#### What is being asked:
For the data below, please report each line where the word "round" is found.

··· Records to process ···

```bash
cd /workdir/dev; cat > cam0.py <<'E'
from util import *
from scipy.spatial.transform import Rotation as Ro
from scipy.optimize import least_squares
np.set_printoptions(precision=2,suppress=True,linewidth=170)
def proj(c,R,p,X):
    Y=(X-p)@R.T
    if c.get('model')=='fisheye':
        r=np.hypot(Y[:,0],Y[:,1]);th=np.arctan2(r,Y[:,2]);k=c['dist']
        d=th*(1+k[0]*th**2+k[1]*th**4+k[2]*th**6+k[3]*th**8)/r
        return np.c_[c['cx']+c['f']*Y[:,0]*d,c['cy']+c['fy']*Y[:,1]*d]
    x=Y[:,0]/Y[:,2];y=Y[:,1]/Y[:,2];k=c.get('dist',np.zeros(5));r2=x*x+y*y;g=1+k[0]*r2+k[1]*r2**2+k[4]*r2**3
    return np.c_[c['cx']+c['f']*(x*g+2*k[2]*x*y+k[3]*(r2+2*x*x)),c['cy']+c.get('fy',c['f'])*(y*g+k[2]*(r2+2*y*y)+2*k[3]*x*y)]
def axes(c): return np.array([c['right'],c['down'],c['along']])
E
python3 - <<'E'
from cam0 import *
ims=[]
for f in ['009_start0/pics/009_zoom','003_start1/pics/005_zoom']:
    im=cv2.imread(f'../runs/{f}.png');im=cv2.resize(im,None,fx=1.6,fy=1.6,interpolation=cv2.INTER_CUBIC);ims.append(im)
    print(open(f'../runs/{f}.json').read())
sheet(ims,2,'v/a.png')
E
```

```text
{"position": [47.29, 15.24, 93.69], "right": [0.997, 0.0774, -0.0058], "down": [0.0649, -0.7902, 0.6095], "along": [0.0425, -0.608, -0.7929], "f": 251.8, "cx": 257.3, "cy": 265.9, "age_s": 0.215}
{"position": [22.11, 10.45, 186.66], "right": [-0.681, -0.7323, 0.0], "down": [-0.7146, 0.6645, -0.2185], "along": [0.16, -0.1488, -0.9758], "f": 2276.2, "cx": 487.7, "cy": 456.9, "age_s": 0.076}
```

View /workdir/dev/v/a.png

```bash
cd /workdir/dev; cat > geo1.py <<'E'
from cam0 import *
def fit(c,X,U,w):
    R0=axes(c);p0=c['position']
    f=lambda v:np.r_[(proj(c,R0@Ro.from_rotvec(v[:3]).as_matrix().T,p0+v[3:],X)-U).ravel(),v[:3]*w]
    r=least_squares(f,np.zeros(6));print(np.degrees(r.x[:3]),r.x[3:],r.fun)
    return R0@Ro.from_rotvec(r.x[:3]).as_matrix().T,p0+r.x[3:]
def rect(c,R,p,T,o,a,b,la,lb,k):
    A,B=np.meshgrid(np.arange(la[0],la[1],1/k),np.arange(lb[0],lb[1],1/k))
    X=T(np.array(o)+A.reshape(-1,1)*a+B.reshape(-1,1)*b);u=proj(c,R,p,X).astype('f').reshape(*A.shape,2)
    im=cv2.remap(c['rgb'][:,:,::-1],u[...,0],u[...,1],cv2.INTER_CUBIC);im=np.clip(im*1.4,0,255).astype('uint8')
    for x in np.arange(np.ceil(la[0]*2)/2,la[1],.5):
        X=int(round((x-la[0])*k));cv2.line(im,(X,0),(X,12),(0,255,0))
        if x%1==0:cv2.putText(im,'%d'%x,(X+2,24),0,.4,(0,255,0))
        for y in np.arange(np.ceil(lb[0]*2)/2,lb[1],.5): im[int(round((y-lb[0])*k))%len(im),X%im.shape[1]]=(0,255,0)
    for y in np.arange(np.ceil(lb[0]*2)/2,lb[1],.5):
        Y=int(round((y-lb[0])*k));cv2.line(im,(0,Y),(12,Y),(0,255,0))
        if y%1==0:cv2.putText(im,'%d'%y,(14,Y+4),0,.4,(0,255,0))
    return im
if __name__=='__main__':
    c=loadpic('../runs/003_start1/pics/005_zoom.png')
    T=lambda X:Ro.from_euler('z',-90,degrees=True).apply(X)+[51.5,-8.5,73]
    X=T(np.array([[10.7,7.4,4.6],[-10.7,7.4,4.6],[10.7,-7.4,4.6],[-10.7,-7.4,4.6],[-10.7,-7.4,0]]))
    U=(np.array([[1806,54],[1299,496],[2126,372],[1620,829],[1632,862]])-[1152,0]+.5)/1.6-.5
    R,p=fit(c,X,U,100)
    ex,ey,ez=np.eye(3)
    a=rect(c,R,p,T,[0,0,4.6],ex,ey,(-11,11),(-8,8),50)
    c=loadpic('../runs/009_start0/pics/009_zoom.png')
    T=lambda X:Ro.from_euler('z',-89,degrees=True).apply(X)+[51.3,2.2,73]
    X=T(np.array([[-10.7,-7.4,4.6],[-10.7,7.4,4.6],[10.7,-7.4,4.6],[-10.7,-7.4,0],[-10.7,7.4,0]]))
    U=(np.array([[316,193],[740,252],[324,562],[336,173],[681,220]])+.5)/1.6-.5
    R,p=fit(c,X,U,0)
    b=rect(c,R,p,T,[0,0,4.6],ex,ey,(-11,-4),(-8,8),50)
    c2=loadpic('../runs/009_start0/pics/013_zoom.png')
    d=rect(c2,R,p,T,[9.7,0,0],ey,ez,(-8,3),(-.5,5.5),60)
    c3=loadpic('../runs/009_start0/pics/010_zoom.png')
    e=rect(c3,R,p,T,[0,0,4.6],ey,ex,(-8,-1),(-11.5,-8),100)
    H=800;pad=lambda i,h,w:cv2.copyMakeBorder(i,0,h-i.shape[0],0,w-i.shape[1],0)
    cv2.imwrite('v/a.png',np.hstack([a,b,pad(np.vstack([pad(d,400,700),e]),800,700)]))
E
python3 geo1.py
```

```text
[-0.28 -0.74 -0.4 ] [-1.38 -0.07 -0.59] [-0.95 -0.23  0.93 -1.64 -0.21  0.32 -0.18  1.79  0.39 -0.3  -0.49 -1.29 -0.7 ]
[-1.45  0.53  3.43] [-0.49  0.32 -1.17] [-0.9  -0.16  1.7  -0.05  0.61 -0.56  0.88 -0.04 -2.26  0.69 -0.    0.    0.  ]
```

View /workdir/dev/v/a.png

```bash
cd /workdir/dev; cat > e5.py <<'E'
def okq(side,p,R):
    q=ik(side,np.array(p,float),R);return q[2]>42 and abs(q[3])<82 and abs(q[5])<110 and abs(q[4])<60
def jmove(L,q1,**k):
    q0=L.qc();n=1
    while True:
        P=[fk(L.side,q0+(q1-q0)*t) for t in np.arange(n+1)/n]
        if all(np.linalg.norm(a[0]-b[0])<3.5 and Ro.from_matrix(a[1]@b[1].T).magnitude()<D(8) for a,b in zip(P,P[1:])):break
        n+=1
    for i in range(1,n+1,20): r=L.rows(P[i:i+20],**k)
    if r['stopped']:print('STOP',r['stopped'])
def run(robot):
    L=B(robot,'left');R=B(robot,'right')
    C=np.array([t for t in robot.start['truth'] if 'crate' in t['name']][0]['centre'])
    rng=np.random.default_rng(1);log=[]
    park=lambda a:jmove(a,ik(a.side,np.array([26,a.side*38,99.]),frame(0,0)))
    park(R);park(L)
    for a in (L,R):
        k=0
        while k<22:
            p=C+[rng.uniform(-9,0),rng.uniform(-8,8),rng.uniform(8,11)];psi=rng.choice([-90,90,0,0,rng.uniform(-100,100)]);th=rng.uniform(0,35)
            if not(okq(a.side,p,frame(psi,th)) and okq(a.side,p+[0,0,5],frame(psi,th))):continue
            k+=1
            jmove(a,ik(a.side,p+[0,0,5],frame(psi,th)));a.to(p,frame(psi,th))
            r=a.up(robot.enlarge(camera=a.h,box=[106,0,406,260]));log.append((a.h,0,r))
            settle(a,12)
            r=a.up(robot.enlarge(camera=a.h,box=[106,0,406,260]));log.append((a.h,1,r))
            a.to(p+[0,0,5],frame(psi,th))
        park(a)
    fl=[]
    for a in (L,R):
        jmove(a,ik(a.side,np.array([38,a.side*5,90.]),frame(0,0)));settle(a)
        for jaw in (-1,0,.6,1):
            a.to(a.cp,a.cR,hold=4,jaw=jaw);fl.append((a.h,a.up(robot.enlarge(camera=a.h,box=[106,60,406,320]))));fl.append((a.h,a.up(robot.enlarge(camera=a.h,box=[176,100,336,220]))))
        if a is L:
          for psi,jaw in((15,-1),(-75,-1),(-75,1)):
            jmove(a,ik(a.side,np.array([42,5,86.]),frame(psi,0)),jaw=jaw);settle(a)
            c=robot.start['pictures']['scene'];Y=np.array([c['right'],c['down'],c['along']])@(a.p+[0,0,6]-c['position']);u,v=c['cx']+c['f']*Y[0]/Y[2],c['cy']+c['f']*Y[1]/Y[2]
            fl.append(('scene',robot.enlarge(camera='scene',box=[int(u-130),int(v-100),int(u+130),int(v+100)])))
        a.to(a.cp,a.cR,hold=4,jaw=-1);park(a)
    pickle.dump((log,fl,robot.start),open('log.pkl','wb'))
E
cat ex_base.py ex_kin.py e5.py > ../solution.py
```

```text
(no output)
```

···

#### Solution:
        X=int(round((x-la[0])*k));cv2.line(im,(X,0),(X,12),(0,255,0))
        for y in np.arange(np.ceil(lb[0]*2)/2,lb[1],.5): im[int(round((y-lb[0])*k))%len(im),X%im.shape[1]]=(0,255,0)
        Y=int(round((y-lb[0])*k));cv2.line(im,(0,Y),(12,Y),(0,255,0))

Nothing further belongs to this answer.